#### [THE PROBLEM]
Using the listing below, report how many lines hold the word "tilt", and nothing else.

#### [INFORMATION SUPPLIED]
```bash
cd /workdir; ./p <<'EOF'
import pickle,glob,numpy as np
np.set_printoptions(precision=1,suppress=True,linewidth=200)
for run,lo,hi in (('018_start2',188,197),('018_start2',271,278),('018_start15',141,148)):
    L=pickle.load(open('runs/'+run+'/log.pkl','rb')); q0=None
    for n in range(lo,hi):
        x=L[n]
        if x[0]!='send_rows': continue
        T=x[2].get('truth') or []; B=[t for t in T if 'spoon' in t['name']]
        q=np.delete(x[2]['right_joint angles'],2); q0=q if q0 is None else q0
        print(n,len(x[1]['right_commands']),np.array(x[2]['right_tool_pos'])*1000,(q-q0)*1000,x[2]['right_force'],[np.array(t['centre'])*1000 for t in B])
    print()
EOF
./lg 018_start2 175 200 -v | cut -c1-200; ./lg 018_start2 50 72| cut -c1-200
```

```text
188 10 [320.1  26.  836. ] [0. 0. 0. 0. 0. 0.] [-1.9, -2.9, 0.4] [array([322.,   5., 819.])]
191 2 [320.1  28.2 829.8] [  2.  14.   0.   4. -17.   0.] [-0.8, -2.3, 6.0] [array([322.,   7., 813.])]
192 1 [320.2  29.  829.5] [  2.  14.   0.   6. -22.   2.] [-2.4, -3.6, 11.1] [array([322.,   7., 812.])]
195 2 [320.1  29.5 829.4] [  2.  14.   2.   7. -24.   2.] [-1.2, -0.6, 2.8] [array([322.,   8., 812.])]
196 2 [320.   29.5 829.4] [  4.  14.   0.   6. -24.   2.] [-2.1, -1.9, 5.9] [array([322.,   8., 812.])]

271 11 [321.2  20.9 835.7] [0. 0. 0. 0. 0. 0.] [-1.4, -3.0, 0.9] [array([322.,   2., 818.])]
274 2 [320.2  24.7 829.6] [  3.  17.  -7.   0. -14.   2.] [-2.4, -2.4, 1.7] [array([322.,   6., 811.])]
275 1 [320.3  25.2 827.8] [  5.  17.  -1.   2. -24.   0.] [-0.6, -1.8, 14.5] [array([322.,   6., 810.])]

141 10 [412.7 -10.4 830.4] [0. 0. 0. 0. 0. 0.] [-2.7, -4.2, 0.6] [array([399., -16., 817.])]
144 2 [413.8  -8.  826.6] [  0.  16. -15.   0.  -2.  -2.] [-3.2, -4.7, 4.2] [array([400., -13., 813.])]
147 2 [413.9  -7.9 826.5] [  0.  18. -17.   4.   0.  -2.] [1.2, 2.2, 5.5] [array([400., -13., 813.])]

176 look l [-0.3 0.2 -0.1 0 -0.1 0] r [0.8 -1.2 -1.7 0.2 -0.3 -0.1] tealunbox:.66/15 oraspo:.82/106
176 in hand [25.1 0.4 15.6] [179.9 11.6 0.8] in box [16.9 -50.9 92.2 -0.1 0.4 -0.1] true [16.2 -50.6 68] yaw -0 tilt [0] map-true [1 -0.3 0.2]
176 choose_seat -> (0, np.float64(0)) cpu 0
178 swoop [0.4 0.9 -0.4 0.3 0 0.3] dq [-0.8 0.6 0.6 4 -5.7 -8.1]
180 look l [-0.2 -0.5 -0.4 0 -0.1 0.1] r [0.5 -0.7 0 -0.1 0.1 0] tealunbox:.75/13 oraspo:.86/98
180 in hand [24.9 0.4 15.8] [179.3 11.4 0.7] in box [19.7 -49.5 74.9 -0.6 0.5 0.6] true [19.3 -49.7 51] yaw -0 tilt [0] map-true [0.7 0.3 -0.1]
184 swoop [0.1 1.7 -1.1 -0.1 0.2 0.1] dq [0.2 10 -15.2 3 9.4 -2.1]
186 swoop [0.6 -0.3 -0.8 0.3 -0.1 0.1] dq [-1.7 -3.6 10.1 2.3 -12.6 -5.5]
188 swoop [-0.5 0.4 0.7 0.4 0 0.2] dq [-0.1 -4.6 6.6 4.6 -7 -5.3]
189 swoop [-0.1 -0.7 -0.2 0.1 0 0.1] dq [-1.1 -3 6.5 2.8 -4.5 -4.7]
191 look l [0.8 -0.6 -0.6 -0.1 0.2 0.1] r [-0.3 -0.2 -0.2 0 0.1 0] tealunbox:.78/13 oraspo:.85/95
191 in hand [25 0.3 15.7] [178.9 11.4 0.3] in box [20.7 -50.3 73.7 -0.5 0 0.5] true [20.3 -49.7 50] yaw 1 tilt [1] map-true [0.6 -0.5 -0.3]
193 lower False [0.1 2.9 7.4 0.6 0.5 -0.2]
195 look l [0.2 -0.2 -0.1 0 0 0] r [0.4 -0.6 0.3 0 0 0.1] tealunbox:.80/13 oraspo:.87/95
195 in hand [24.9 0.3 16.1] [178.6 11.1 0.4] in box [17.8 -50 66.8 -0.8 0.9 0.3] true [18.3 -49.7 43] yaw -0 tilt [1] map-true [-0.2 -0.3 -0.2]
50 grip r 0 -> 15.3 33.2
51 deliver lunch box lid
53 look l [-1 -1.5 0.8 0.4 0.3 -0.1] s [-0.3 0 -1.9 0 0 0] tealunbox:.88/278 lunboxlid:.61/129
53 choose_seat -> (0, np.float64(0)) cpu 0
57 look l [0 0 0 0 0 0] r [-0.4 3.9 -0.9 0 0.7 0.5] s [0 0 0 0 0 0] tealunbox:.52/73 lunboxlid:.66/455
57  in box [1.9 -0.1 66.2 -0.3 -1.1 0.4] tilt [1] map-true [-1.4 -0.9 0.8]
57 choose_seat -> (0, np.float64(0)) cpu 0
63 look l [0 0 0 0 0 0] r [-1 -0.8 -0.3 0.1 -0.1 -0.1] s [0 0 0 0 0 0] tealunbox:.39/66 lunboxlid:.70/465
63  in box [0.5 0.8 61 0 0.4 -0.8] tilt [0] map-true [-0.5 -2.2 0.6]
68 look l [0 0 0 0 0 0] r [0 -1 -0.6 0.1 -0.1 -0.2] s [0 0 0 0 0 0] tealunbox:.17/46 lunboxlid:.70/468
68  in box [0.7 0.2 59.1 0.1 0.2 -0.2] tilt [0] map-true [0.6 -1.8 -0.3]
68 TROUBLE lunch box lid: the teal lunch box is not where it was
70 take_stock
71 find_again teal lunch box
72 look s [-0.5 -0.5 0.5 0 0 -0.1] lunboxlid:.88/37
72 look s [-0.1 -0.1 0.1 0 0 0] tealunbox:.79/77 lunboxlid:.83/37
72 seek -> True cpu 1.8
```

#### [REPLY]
7